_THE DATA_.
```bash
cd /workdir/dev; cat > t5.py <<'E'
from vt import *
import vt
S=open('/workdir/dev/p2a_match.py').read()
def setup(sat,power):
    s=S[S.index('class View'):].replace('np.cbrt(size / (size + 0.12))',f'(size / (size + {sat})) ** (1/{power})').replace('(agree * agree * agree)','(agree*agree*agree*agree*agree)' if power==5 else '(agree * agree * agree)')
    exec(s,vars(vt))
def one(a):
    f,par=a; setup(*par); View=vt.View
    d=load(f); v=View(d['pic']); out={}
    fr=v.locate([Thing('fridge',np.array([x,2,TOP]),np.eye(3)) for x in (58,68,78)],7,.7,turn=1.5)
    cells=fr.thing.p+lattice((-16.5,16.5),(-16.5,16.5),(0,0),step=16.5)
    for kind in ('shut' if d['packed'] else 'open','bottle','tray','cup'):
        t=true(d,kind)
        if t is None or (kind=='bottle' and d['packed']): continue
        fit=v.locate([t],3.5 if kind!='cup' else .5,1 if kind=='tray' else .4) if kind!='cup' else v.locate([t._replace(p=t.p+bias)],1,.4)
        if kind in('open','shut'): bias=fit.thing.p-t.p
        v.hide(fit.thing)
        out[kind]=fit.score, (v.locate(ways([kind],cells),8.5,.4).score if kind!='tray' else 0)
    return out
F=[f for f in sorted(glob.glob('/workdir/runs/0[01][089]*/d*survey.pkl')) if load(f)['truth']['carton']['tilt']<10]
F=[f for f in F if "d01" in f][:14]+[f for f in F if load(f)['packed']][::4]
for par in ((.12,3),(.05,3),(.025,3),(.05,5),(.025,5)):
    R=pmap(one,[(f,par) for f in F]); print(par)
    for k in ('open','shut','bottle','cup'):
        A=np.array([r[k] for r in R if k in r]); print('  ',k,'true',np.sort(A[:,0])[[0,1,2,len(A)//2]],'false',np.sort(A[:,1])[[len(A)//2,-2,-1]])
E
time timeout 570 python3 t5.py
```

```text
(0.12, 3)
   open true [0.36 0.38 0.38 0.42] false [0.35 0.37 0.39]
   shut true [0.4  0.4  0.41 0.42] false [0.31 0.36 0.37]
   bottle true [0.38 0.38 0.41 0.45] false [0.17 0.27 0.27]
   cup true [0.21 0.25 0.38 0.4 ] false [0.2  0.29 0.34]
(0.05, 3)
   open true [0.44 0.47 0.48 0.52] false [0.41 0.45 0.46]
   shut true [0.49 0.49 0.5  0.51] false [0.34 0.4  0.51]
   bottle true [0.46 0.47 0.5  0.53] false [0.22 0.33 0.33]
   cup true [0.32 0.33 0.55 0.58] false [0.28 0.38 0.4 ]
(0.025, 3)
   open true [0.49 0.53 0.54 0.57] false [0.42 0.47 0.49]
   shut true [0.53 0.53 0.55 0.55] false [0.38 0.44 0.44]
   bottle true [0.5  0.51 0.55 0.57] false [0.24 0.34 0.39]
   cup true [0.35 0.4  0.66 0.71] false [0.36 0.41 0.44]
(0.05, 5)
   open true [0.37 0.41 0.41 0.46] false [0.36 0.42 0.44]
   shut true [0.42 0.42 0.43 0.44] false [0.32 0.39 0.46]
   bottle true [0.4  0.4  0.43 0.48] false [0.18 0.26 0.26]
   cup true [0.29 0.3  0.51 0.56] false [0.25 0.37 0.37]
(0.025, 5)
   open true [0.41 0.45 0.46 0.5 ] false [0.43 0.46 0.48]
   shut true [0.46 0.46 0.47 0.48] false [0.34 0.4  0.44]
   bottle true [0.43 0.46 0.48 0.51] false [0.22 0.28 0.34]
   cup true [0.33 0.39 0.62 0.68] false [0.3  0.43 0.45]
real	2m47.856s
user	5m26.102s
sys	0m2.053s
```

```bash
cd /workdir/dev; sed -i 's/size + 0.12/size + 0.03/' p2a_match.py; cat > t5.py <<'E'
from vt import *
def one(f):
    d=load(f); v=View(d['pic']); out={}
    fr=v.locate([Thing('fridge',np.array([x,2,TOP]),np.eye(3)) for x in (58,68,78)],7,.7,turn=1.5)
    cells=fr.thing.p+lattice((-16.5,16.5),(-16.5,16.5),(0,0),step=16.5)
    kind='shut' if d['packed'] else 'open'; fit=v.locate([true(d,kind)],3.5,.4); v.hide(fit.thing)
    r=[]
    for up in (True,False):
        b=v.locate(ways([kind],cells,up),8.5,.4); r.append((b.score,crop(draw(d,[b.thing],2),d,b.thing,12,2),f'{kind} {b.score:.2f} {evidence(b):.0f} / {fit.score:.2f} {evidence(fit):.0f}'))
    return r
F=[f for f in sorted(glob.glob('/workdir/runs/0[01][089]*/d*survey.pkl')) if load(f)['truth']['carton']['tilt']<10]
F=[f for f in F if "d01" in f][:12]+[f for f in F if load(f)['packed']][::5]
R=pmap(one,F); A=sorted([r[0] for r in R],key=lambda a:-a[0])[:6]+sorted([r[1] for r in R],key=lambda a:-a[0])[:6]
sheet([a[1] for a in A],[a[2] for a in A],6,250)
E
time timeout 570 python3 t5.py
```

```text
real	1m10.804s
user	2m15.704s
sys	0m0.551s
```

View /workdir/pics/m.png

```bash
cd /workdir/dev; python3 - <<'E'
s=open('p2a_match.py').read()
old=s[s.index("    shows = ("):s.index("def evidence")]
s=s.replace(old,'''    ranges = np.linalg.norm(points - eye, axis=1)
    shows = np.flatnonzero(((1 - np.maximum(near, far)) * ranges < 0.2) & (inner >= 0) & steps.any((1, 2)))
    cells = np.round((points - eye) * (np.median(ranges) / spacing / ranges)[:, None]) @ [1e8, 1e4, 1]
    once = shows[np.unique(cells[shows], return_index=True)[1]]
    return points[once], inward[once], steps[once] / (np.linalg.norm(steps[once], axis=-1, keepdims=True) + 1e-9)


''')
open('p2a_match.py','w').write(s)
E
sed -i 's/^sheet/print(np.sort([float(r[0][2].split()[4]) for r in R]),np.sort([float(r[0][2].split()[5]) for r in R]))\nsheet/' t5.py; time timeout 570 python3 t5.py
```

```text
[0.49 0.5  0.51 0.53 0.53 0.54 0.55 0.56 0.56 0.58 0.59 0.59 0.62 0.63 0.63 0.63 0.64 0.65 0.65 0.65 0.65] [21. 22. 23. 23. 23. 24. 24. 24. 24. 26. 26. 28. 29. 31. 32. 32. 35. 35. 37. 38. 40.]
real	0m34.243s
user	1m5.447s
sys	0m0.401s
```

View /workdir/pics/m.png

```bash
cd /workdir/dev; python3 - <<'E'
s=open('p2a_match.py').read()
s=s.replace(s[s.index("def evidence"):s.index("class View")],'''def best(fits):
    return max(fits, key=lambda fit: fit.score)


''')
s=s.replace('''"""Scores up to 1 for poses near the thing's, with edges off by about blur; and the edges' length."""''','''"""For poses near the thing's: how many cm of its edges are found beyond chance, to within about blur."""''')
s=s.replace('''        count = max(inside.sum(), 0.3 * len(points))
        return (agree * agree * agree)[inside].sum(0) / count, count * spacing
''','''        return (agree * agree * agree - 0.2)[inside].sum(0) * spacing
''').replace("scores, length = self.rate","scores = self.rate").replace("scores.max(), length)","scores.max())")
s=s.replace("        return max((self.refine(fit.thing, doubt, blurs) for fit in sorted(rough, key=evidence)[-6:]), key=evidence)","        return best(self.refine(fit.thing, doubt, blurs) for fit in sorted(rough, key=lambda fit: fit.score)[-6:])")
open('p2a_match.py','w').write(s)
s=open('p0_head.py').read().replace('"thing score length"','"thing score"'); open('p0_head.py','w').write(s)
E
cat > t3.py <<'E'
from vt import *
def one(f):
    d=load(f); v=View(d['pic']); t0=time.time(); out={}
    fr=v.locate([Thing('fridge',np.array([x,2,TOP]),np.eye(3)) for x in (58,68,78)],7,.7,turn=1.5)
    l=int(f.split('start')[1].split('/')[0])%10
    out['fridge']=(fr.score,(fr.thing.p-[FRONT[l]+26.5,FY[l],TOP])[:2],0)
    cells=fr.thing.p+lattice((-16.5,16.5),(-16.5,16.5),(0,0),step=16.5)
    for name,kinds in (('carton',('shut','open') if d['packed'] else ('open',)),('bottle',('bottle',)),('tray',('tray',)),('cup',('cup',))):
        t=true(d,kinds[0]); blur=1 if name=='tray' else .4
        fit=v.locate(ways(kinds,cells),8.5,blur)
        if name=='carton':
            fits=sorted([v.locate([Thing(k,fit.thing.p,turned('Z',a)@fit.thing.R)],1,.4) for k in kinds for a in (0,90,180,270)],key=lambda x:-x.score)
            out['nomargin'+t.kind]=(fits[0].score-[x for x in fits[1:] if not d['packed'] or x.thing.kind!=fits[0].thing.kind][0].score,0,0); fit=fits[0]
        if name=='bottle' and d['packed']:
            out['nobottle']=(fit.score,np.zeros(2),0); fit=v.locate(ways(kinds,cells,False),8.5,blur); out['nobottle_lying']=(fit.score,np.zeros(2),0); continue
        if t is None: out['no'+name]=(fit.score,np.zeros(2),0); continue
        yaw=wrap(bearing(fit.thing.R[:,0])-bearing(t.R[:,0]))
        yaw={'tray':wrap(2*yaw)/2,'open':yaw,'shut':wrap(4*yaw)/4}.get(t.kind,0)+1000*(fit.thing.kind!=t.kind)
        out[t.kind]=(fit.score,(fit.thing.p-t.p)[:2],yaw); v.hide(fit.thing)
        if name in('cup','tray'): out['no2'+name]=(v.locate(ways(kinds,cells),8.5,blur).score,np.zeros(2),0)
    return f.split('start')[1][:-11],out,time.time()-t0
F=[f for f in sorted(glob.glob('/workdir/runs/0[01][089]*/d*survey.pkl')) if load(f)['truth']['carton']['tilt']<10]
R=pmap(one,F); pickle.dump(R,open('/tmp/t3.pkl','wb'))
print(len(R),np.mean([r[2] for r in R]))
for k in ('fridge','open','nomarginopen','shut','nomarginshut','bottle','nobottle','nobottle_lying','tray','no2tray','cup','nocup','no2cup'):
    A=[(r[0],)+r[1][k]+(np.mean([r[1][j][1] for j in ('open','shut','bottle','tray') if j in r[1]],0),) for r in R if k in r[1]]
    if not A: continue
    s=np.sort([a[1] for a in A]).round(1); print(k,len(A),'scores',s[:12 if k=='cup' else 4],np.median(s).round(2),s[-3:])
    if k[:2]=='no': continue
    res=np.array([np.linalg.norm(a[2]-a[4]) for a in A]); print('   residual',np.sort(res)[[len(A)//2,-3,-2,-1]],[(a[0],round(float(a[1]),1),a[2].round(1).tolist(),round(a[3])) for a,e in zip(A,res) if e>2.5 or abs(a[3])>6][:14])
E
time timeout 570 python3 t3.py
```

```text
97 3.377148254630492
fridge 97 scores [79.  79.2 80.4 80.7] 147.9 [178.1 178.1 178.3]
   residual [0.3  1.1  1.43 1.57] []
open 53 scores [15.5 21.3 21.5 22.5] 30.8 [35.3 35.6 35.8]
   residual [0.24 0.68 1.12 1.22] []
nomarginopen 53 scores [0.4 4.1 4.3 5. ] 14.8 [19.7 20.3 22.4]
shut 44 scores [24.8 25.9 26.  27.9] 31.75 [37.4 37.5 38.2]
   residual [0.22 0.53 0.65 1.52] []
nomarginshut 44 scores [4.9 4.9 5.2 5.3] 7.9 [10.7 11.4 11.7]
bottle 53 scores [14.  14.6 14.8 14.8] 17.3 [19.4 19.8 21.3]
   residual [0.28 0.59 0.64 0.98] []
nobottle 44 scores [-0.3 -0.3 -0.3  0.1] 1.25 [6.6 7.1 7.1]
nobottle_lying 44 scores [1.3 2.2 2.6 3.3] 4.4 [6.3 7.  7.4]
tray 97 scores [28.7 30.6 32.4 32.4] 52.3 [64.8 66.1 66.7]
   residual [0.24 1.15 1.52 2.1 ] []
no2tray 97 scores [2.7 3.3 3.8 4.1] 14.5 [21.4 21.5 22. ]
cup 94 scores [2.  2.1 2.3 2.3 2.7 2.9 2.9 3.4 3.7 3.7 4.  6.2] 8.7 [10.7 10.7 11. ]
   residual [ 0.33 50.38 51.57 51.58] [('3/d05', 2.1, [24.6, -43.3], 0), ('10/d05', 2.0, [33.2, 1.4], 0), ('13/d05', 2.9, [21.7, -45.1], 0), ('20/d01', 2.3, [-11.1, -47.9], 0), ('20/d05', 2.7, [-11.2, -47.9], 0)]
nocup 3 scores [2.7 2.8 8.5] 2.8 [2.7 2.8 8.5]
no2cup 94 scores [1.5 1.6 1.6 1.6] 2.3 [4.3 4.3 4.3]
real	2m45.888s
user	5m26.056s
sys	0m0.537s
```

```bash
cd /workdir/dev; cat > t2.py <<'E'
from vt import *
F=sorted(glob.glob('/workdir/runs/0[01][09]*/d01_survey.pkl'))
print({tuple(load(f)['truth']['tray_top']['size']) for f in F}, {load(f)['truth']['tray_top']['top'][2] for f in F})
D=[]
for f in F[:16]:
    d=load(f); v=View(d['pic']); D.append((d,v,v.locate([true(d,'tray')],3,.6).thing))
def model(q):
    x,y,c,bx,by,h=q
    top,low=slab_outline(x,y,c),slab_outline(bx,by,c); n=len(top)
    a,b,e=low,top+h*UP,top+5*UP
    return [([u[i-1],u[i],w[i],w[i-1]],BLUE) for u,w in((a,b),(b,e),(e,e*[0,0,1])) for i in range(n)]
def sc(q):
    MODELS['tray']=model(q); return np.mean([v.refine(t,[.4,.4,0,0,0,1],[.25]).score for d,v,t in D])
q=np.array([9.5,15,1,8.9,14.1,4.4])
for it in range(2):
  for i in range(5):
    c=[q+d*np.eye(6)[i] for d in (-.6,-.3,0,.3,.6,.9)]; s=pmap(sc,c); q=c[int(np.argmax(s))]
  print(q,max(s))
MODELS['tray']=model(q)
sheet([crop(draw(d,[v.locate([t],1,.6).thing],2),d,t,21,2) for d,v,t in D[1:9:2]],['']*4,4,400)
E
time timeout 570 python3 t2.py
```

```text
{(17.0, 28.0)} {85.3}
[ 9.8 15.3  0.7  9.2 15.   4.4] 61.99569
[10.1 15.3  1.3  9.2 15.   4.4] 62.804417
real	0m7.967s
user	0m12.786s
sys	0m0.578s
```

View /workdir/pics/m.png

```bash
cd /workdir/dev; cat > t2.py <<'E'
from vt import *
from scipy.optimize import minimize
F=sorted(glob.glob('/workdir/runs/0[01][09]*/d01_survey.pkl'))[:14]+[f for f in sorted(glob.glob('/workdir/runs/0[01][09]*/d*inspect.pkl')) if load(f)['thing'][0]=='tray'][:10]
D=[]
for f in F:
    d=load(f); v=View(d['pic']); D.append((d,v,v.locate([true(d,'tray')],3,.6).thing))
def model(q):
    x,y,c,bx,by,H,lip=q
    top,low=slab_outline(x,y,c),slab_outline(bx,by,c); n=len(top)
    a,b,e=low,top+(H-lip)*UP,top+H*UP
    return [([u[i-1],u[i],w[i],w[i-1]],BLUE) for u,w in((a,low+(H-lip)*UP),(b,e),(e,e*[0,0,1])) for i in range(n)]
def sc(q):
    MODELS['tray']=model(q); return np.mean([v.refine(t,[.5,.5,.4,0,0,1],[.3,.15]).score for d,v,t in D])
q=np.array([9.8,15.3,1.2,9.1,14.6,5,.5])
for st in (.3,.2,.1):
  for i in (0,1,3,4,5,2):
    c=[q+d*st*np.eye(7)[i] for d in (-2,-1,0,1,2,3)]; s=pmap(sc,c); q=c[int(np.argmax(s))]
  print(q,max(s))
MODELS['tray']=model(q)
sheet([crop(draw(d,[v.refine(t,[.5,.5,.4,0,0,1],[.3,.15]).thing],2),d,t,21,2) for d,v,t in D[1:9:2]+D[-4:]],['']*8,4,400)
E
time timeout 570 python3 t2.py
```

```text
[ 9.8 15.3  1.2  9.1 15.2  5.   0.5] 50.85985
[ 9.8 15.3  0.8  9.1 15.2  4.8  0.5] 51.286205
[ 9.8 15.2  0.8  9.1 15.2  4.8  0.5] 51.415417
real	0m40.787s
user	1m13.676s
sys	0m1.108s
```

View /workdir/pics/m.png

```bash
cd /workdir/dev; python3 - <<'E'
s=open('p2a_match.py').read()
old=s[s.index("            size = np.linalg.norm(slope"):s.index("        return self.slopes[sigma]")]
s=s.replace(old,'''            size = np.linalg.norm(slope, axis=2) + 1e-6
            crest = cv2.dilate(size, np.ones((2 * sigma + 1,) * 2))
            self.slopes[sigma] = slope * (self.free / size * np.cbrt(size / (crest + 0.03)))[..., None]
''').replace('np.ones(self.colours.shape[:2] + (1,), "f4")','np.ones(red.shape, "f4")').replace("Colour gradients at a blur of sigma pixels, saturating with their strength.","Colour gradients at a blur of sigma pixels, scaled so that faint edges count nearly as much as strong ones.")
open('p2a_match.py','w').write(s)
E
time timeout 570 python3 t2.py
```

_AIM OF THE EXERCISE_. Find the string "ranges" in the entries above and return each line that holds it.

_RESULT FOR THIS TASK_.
s=s.replace(old,'''    ranges = np.linalg.norm(points - eye, axis=1)
    shows = np.flatnonzero(((1 - np.maximum(near, far)) * ranges < 0.2) & (inner >= 0) & steps.any((1, 2)))
    cells = np.round((points - eye) * (np.median(ranges) / spacing / ranges)[:, None]) @ [1e8, 1e4, 1]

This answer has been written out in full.